Film Review: Peaky Blinders’ final season deals with real-life loss of cast member Helen McCrory

MANILA, PHILIPPINES — It’s never easy for a project to lose an integral part that made it successful in the first place. This is particularly true in terms of television shows and actors who suddenly face sickness or worse in real life. That was exactly the dilemma that the hit series Peaky Blinders had to deal with entering its sixth and final season.

Actress Helen McCrory, who played Shelby family matriarch Polly Gray, died in April 2021 before she could film any scenes for the British gangster show’s last run. Could Cillian Murphy and the rest of the cast produce magic even without the towering presence of Aunt Polly?


After failing to kill himself upon seeing an apparition of his late wife Grace (Annabelle Wallis), Thomas Shelby, MP (Murphy) is contacted by the Irish Republican Army (IRA). They claim responsibility for the prevention of Tommy’s assassination attempt on Oswald Mosley (Sam Claflin) and instead, they kill three people including Polly Gray. When the Shelby family gathers for her funeral, her son Michael (Finn Cole) swears revenge on Tommy.

Four years later, Tommy has sworn off alcohol and is estranged from Michael who now operates out of Boston. Tommy is consolidating his power via Canada and wants to bring opium to North America. Tommy has no qualms about setting Michael up by planting drugs on him to get him imprisoned. This leaves Michael’s American wife, Gina (Anya Taylor-Joy) in charge of their business.

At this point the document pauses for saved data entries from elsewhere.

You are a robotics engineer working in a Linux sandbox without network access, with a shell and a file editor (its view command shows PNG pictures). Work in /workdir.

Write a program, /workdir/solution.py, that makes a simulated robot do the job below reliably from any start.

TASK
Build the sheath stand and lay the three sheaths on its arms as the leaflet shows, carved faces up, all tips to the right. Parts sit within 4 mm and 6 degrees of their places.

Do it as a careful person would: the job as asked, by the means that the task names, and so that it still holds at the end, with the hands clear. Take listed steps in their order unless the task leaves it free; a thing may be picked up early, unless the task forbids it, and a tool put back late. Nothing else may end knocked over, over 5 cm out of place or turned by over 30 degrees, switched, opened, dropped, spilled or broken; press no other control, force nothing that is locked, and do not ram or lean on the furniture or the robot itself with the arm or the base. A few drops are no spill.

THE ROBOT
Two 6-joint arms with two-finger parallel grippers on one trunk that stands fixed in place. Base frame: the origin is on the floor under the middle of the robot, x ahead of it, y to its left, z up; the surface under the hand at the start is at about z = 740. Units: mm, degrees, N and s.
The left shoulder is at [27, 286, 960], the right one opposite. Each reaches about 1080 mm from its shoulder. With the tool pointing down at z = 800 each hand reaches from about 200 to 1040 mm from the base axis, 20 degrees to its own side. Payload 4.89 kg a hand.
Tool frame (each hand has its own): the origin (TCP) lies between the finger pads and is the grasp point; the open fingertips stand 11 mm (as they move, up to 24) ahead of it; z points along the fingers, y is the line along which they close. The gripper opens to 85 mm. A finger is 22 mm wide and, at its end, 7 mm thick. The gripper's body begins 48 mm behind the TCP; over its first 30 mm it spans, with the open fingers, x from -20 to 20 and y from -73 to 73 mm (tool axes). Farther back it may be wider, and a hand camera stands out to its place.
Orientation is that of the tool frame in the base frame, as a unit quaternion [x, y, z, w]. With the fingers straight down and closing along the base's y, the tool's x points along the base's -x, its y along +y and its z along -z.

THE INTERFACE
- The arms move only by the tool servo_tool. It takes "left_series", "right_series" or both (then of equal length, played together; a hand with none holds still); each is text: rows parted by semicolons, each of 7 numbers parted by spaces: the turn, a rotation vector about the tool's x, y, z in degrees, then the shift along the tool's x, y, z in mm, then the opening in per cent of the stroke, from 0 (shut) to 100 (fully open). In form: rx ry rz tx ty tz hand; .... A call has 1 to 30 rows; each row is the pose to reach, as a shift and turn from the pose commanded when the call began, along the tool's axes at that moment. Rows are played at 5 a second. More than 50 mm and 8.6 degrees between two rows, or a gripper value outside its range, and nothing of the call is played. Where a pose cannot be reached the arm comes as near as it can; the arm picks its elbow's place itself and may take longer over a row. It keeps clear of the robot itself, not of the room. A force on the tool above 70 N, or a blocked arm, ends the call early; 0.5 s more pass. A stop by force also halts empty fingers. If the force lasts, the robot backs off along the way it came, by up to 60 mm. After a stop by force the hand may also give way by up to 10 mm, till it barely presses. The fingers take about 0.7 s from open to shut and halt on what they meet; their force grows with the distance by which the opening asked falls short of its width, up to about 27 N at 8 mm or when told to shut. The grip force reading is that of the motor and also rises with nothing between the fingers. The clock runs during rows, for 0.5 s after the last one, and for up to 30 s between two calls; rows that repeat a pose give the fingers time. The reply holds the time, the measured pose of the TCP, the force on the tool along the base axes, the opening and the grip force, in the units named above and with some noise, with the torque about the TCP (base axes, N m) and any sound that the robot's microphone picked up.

Meanwhile, older brother Arthur (Paul Anderson) has become addicted to drugs after wife Linda (Kate Phillips) left him and Polly’s untimely demise. Younger sister Ada Thorne (Sophie Rundle) is trying to keep the family together, fully aware that she is no Polly Gray.

Tommy’s wife Lizzie (Natasha O’Keeffe) tells him that their daughter Ruby has a sudden illness and the child is having visions. Believing this to be related to their gypsy heritage, Tommy returns to England. When Ruby’s illness persists, he seeks out his former sister-in-law Esme (Aimee-Ffion Edwards), who has returned to the gypsy life.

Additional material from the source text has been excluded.